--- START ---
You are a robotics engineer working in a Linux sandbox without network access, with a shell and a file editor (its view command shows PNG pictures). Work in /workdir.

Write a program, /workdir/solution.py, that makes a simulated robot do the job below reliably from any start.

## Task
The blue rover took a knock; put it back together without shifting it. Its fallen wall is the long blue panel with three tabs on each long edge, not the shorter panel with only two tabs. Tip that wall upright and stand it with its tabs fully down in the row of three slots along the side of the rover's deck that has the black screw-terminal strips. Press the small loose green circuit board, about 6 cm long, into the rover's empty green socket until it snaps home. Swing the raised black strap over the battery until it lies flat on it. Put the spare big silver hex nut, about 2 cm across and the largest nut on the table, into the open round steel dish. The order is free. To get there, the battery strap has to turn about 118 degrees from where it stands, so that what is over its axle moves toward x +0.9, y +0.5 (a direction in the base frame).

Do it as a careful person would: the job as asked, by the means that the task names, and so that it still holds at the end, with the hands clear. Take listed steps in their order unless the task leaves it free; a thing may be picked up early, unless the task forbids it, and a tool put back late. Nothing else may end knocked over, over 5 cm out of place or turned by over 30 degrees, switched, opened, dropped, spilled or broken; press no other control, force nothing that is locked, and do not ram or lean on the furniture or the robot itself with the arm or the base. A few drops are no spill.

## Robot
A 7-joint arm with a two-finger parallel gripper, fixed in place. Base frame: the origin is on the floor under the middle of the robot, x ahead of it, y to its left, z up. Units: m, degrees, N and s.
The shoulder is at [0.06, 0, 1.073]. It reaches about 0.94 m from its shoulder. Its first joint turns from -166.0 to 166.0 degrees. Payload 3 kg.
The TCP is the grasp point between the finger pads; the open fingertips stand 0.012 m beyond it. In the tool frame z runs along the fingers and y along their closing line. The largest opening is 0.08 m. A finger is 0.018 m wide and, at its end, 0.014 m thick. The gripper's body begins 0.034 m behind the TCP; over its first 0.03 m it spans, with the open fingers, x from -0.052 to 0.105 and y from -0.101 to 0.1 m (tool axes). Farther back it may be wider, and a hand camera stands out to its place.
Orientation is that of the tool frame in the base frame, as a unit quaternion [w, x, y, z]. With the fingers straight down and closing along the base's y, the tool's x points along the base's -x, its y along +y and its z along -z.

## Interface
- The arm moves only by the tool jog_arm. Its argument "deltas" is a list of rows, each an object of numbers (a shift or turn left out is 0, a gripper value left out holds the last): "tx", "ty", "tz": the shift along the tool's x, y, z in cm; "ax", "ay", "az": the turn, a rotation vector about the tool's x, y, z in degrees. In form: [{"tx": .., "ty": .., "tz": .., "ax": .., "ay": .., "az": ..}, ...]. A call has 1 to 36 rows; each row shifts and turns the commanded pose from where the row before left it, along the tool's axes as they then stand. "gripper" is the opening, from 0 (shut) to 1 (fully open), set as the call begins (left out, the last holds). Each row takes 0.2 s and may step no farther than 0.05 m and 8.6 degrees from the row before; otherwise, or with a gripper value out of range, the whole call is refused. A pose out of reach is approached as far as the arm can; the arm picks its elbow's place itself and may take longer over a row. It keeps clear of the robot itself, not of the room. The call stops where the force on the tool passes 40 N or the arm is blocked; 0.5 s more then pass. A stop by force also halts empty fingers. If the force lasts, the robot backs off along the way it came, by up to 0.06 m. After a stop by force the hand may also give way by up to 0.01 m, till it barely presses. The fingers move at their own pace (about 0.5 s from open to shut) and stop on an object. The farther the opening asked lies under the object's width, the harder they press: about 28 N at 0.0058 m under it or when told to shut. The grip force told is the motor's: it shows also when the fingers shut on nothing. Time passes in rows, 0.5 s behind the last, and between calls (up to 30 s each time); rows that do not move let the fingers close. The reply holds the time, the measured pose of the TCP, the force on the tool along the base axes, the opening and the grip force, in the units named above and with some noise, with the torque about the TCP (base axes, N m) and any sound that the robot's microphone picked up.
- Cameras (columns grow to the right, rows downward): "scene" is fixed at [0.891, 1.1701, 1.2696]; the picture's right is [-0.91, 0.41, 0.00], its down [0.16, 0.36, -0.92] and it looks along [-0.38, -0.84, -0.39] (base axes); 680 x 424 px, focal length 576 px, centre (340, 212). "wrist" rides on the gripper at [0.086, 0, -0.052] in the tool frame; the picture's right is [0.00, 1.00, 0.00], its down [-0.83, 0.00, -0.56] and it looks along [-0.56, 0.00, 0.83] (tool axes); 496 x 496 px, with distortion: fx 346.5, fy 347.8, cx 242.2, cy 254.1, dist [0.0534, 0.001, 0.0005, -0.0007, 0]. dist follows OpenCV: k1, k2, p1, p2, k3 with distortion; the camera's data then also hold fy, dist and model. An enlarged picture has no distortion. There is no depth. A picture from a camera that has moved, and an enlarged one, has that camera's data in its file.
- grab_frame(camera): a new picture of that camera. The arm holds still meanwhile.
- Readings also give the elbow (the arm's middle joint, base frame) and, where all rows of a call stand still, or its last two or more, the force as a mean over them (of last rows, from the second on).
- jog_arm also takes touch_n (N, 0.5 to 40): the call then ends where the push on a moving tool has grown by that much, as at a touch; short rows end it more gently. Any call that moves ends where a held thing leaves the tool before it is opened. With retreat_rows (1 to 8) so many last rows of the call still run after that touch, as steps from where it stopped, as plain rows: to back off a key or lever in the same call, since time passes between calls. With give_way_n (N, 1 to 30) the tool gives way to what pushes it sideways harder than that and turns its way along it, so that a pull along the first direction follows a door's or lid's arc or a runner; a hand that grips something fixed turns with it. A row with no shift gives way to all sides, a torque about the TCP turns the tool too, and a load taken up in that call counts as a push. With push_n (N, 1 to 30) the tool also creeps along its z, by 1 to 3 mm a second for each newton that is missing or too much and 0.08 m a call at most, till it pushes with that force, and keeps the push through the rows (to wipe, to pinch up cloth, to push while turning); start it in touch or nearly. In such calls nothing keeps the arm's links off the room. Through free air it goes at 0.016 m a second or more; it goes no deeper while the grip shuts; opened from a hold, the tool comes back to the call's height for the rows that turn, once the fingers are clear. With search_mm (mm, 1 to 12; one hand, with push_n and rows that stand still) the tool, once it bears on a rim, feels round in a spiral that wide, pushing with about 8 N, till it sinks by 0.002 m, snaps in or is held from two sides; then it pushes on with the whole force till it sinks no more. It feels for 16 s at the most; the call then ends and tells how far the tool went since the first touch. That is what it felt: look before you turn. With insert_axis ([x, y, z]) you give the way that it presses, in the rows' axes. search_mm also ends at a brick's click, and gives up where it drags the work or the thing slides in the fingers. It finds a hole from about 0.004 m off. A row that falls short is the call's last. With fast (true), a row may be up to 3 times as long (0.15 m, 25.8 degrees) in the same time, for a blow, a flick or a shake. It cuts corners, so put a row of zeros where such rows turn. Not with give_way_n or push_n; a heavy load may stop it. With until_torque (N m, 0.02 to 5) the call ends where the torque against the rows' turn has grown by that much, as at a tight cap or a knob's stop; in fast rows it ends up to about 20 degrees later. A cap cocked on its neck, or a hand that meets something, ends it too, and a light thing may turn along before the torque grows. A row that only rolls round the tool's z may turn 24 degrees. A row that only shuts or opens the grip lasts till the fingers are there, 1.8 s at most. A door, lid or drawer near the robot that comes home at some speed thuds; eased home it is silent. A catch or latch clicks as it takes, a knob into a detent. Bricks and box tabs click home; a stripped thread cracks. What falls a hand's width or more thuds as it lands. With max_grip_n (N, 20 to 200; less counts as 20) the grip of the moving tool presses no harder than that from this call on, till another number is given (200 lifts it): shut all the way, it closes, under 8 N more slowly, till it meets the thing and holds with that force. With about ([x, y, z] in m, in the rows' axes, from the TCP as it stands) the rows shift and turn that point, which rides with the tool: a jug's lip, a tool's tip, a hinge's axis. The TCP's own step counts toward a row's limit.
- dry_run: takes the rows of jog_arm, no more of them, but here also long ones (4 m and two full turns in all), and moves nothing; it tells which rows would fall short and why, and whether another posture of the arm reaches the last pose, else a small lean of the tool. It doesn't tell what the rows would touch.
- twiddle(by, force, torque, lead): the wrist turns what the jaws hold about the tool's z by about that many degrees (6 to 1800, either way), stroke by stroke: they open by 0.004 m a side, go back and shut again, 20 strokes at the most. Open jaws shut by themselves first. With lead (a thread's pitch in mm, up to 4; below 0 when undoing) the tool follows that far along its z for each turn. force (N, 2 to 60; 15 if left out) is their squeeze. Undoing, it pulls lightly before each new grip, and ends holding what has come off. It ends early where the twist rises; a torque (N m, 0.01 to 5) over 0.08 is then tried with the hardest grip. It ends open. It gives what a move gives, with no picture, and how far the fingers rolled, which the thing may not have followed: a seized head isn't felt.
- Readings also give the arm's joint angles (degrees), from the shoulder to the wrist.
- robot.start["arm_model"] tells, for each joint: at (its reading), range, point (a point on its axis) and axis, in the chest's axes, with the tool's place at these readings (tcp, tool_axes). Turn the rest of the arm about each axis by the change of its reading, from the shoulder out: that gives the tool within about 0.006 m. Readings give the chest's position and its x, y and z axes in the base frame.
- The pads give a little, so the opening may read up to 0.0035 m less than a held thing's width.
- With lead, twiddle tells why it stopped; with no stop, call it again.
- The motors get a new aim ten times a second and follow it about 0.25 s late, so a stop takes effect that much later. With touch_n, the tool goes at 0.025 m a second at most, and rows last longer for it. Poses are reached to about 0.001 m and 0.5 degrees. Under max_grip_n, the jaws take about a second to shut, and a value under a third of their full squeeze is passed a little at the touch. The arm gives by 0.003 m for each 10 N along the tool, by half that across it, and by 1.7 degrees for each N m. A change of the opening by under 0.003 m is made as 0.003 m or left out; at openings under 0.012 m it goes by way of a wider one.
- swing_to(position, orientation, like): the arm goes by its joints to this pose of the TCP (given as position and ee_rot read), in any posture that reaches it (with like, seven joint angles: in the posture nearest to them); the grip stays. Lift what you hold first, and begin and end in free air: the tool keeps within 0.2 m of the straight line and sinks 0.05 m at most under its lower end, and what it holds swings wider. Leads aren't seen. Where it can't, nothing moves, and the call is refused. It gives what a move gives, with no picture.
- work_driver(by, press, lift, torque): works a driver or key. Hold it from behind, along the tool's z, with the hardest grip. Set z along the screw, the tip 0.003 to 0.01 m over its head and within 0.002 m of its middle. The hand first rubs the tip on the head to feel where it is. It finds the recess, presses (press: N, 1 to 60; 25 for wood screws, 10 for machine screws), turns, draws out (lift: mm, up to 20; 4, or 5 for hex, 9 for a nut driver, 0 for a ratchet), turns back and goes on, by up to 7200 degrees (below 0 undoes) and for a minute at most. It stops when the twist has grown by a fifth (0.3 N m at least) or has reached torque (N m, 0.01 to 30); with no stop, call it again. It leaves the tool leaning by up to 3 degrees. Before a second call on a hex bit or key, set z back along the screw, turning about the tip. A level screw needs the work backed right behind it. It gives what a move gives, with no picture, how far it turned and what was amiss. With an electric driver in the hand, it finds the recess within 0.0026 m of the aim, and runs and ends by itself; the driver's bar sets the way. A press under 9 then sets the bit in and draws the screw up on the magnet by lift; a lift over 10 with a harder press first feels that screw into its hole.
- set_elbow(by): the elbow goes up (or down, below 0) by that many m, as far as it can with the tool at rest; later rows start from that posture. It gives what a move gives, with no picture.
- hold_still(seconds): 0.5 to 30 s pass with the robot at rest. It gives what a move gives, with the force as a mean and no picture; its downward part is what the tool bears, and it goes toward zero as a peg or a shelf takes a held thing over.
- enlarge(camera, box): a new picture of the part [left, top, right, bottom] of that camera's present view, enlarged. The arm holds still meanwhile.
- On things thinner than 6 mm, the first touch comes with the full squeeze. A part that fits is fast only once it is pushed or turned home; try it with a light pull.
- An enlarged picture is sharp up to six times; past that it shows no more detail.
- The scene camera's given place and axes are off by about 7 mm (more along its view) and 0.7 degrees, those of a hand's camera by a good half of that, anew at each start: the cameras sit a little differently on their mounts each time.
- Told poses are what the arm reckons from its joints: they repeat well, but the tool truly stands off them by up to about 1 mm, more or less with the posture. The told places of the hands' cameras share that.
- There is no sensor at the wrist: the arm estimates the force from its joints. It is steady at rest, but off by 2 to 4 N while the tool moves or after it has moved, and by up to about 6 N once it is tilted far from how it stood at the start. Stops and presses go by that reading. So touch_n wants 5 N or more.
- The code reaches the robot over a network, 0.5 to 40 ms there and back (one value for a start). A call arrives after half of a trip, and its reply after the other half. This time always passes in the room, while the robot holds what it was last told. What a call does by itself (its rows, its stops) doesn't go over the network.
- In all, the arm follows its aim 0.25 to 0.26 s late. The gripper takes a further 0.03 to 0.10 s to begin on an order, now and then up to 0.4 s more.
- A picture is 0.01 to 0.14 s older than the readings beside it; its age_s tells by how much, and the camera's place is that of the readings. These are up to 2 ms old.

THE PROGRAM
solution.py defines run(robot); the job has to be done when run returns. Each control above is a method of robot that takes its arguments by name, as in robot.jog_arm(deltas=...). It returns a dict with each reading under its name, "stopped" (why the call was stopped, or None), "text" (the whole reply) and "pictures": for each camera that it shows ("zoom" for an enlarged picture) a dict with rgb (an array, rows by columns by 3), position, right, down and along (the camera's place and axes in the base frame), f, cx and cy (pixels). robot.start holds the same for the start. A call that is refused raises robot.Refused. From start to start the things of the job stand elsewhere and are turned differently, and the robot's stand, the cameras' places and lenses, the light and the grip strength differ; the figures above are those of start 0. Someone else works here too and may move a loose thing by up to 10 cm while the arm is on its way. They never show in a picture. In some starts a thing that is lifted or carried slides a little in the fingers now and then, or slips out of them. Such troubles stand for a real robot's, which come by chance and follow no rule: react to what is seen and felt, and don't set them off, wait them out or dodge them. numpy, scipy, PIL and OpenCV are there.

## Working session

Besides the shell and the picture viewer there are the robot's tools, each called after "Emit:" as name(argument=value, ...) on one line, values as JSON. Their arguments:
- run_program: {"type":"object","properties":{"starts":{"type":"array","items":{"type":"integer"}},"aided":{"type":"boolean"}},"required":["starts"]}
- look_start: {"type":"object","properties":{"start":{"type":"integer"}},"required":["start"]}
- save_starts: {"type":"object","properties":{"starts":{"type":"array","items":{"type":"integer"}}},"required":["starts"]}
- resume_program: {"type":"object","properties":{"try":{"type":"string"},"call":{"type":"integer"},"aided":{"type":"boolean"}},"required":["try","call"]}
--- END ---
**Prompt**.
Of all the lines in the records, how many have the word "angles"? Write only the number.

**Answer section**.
2